KXBR
- International Falls, Minnesota; United States;
- Broadcast area: International Falls, Minnesota
- Frequency: 91.9 MHz
- Branding: 91.9 Bridge FM

Programming
- Format: Christian radio

Ownership
- Owner: Heartland Christian Broadcasters, Inc.
- Sister stations: KADU, KBHW

History
- Former call signs: KBOG (1999–2000, CP)

Technical information
- Licensing authority: FCC
- Facility ID: 91083
- Class: A
- ERP: 1,500 watts
- HAAT: 39 meters (128 ft)
- Transmitter coordinates: 48°34′15.00″N 93°26′19.00″W﻿ / ﻿48.5708333°N 93.4386111°W
- Repeater: 90.3 K212FM (Warroad)

Links
- Public license information: Public file; LMS;

= KXBR =

Radio station in International Falls, Minnesota

KXBR (91.9 FM) is a radio station licensed to International Falls, Minnesota, United States.
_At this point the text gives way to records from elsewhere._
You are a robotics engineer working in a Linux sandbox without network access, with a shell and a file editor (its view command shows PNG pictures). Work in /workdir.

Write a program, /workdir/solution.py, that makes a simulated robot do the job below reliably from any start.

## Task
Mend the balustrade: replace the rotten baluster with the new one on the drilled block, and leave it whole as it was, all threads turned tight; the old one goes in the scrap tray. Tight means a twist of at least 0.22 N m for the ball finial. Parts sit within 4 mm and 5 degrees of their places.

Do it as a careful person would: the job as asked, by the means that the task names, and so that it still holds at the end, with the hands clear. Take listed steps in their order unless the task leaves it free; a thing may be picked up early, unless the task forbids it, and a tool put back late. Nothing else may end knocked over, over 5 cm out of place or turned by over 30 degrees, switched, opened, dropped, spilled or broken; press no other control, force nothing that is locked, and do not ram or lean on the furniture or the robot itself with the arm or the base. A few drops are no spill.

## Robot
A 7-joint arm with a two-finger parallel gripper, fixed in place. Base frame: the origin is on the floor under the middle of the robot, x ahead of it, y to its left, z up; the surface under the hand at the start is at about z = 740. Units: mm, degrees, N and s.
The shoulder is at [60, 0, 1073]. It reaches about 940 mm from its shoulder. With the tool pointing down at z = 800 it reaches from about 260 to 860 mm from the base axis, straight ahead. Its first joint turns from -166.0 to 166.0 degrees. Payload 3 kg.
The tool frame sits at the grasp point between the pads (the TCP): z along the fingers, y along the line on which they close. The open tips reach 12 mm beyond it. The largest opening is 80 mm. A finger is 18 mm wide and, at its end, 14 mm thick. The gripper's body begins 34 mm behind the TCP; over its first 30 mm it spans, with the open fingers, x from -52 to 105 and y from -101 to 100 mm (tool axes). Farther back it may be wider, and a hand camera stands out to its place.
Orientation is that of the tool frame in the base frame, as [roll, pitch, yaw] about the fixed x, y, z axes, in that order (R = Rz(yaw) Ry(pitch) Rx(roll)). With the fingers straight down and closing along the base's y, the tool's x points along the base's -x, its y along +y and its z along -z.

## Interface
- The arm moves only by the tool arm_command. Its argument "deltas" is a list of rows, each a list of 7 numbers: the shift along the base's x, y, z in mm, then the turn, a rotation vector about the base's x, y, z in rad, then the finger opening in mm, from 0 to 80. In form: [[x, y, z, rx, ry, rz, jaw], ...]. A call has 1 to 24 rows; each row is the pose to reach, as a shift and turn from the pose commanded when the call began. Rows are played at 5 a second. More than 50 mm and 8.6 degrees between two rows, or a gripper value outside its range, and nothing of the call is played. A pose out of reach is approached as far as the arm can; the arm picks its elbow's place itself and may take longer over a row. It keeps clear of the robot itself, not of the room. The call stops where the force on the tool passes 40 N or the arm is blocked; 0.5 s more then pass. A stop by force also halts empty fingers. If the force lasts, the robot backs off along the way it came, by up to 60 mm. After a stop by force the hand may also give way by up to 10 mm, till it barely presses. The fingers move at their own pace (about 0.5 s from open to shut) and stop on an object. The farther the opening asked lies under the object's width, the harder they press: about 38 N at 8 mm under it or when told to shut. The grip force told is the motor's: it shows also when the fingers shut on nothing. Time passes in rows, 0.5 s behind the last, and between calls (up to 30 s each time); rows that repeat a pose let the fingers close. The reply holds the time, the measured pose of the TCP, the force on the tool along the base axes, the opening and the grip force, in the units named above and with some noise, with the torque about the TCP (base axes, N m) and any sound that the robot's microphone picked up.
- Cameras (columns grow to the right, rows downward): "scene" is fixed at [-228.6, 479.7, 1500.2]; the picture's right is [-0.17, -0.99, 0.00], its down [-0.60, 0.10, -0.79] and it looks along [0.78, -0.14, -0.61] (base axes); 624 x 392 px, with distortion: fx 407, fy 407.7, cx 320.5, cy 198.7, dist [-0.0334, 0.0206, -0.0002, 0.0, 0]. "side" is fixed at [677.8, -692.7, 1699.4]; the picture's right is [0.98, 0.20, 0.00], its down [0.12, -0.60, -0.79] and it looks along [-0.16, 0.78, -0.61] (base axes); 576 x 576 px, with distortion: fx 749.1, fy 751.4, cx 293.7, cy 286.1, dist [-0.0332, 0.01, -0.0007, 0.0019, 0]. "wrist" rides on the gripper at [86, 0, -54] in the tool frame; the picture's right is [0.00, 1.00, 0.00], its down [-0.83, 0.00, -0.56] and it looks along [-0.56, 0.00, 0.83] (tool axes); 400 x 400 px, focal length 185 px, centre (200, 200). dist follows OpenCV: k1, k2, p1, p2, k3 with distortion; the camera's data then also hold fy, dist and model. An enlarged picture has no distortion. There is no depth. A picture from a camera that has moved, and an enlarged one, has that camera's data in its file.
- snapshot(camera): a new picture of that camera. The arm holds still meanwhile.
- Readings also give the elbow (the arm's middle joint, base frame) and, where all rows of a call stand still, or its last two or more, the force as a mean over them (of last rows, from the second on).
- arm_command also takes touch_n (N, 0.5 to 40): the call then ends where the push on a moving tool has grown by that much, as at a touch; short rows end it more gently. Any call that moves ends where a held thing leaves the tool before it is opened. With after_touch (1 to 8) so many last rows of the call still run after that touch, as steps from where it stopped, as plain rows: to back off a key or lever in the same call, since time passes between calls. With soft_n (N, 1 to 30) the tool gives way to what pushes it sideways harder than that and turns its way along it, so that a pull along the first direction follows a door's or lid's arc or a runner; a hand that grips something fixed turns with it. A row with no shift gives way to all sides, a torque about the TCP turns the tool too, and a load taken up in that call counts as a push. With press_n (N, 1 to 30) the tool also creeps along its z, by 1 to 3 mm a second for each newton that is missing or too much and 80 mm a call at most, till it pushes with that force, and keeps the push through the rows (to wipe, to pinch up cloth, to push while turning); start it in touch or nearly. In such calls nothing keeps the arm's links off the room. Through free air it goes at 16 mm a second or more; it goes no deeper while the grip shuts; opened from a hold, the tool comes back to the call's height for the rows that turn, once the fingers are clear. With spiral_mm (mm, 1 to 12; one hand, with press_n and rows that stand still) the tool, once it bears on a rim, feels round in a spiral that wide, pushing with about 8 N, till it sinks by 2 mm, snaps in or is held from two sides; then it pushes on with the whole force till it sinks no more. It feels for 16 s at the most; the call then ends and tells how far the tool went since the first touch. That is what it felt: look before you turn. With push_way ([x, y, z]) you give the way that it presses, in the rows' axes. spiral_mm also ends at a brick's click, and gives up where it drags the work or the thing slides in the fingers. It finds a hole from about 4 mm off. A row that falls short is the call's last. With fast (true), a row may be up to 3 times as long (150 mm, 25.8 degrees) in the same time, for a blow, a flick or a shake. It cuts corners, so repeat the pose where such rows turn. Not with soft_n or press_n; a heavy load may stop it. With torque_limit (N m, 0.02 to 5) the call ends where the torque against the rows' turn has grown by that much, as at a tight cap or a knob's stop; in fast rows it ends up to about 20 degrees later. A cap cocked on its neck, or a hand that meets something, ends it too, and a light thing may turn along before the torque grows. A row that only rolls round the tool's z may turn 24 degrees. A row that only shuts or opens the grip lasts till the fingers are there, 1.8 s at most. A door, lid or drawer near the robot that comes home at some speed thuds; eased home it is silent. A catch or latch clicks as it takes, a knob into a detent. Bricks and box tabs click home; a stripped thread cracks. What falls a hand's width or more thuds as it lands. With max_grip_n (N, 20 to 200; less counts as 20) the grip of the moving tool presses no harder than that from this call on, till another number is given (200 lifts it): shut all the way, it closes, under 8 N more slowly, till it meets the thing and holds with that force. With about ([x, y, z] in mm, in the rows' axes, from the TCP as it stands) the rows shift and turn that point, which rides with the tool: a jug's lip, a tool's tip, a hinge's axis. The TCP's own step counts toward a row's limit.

The station is owned by Heartland Christian Broadcasters.

==History==
The station was assigned call sign KBOG on July 9, 1999. On January 19, 2000, the station changed its call sign to the current KXBR. It initially programmed a modern Christian rock format for the International Falls and Fort Frances area. featuring bands like Skillet, P.O.D., 12 Stones, Sent By Ravens, Red, and others.

The day after Thanksgiving 2013, KXBR changed formats to Christmas music. Following the Christmas format, KXBR became a Christian teaching/talk station on January 1, 2014.